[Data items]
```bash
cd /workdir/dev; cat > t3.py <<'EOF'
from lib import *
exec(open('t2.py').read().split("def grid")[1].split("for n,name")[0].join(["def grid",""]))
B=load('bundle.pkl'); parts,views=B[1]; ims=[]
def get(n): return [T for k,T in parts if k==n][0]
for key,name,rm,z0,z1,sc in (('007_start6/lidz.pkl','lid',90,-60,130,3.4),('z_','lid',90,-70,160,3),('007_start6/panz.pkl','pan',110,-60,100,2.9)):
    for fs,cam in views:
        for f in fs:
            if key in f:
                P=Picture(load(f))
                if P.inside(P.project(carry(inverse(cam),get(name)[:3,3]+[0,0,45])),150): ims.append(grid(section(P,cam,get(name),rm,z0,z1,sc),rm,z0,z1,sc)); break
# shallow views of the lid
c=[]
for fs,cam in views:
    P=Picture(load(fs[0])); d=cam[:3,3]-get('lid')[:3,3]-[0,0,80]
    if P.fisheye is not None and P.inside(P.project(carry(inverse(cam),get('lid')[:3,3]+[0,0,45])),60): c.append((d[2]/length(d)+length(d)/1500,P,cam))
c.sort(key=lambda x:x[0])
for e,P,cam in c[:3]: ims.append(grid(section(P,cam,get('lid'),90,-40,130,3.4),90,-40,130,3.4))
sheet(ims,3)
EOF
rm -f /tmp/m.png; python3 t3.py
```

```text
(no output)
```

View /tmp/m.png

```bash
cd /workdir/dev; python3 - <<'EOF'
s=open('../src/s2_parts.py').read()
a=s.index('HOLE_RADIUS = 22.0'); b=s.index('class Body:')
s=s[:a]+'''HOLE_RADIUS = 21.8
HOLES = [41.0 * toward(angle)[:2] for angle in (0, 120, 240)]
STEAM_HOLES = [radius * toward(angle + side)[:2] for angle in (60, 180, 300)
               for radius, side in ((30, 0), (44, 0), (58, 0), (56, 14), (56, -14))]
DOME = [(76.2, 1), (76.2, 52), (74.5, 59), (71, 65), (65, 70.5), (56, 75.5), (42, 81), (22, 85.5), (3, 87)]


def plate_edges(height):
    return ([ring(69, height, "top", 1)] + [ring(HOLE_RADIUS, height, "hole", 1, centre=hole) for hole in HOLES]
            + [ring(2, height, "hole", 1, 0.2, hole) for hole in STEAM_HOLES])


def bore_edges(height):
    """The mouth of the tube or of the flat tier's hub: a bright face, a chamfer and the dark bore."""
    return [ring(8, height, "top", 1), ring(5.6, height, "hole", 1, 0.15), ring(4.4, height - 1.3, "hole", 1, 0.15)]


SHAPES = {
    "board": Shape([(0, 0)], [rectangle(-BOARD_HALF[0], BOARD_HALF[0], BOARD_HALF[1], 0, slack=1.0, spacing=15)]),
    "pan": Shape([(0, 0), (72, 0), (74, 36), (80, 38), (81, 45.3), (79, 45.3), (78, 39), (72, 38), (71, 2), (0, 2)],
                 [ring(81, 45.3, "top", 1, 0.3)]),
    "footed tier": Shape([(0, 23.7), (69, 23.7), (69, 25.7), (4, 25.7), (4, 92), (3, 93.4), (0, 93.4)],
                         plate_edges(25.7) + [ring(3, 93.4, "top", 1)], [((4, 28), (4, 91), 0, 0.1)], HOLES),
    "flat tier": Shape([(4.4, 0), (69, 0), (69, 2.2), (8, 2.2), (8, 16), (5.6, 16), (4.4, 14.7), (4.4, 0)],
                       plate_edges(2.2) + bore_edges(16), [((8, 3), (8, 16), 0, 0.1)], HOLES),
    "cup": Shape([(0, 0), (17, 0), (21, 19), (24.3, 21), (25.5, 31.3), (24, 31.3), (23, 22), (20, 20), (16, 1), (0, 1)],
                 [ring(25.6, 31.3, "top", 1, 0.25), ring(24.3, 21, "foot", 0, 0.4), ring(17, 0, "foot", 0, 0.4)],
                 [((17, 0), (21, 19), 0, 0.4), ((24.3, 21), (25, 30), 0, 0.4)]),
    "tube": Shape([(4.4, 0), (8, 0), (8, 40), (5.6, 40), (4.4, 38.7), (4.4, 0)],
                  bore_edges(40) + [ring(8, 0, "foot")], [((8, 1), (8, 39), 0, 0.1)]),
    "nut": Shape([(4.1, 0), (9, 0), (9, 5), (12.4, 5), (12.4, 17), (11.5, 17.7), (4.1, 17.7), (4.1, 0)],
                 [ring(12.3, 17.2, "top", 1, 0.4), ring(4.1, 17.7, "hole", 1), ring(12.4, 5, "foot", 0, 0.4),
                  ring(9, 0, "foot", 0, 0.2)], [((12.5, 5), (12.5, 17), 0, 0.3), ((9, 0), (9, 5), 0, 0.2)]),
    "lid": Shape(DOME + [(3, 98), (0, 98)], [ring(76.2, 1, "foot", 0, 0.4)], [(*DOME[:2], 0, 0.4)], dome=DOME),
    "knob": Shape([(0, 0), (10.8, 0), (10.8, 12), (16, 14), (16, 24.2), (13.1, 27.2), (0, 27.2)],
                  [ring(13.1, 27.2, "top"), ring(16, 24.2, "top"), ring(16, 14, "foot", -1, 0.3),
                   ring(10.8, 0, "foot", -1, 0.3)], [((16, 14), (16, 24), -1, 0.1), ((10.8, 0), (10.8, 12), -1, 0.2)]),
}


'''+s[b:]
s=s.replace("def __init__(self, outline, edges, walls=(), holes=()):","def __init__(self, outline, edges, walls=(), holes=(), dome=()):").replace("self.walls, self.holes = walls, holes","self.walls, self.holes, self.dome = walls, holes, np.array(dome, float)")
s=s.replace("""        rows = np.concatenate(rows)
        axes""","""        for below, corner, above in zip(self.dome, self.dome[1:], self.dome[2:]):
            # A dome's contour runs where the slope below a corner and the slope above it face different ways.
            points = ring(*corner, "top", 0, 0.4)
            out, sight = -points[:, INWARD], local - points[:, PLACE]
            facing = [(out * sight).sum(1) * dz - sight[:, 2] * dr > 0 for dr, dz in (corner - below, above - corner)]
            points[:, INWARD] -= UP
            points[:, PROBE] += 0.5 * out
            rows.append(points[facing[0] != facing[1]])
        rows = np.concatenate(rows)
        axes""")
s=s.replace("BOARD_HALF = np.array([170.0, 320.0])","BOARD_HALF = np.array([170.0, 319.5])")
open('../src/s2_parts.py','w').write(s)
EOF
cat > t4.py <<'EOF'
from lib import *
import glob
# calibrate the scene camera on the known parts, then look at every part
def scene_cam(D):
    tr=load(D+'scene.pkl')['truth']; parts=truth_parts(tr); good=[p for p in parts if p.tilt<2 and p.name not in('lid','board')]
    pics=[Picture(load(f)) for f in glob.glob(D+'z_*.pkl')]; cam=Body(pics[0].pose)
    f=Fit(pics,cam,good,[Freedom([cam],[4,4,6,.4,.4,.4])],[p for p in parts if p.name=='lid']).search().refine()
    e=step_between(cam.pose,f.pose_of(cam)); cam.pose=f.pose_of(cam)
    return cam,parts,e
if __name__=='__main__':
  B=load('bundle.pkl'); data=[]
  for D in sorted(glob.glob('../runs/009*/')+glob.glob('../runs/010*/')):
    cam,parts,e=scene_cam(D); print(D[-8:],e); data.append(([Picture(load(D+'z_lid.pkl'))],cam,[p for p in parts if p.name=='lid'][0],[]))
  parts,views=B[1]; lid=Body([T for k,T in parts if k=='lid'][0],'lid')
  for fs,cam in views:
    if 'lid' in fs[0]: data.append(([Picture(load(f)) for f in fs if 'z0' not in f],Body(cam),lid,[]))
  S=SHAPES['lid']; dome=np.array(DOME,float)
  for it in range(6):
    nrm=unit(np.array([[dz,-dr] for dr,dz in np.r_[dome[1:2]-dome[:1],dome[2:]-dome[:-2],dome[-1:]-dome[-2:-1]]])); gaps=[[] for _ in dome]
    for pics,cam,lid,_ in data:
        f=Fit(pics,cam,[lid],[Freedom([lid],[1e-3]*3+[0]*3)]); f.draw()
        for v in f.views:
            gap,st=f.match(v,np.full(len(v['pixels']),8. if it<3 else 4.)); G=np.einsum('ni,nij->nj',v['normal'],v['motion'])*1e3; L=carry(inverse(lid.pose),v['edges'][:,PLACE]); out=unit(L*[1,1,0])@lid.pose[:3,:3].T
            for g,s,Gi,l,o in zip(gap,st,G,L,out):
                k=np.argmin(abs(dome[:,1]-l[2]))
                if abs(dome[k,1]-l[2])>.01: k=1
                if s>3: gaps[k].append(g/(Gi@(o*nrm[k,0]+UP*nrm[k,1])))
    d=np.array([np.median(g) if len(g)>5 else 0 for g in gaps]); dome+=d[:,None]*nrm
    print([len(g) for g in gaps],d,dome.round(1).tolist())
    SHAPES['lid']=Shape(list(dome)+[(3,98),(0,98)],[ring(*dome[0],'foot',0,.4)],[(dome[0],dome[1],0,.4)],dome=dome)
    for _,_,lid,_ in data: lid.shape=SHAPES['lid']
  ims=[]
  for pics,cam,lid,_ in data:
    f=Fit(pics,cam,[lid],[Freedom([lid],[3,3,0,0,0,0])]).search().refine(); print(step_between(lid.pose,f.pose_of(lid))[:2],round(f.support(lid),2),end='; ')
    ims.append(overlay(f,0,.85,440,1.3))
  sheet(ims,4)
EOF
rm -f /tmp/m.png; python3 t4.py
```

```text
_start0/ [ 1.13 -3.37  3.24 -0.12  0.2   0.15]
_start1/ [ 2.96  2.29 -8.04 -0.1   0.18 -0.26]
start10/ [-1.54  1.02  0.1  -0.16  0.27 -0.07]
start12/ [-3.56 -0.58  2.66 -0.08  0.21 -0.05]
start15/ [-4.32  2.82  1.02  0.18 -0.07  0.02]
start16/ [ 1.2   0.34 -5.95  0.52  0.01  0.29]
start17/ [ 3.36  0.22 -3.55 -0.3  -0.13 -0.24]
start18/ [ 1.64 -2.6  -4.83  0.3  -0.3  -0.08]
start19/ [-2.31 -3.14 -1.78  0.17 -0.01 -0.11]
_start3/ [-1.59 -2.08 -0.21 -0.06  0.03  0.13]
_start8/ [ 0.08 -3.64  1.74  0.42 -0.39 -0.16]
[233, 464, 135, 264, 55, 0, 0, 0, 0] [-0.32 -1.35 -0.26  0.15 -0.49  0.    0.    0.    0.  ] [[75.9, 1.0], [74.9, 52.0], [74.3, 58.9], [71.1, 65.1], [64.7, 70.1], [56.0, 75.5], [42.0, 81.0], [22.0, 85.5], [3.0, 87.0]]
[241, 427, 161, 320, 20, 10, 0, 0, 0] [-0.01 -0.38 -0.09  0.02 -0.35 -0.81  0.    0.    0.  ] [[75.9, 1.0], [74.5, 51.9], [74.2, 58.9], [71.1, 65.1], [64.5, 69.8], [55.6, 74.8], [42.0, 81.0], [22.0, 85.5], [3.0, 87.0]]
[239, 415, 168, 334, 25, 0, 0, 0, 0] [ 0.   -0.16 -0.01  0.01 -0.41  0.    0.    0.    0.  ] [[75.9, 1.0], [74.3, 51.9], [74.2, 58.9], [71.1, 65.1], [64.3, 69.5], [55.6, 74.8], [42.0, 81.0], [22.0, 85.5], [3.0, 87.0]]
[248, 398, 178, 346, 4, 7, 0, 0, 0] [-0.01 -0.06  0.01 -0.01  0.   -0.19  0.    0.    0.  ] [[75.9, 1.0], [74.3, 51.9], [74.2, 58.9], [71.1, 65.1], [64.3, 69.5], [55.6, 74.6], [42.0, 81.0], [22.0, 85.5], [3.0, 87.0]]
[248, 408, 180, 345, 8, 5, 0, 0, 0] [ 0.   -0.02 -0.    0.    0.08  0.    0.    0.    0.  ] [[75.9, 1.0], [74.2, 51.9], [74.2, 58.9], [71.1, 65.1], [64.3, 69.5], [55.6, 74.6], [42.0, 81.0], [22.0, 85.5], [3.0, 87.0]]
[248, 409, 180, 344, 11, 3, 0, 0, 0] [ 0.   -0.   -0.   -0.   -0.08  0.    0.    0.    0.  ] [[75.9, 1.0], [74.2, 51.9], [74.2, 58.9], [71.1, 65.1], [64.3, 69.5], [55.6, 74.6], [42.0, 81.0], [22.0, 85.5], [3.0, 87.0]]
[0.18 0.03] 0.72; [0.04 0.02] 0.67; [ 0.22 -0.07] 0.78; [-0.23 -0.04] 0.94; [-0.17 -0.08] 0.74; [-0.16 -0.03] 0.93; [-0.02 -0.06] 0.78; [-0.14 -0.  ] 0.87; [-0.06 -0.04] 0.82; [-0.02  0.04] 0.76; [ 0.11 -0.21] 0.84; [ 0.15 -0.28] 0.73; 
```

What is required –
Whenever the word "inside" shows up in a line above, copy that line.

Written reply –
                if P.inside(P.project(carry(inverse(cam),get(name)[:3,3]+[0,0,45])),150): ims.append(grid(section(P,cam,get(name),rm,z0,z1,sc),rm,z0,z1,sc)); break
    if P.fisheye is not None and P.inside(P.project(carry(inverse(cam),get('lid')[:3,3]+[0,0,45])),60): c.append((d[2]/length(d)+length(d)/1500,P,cam))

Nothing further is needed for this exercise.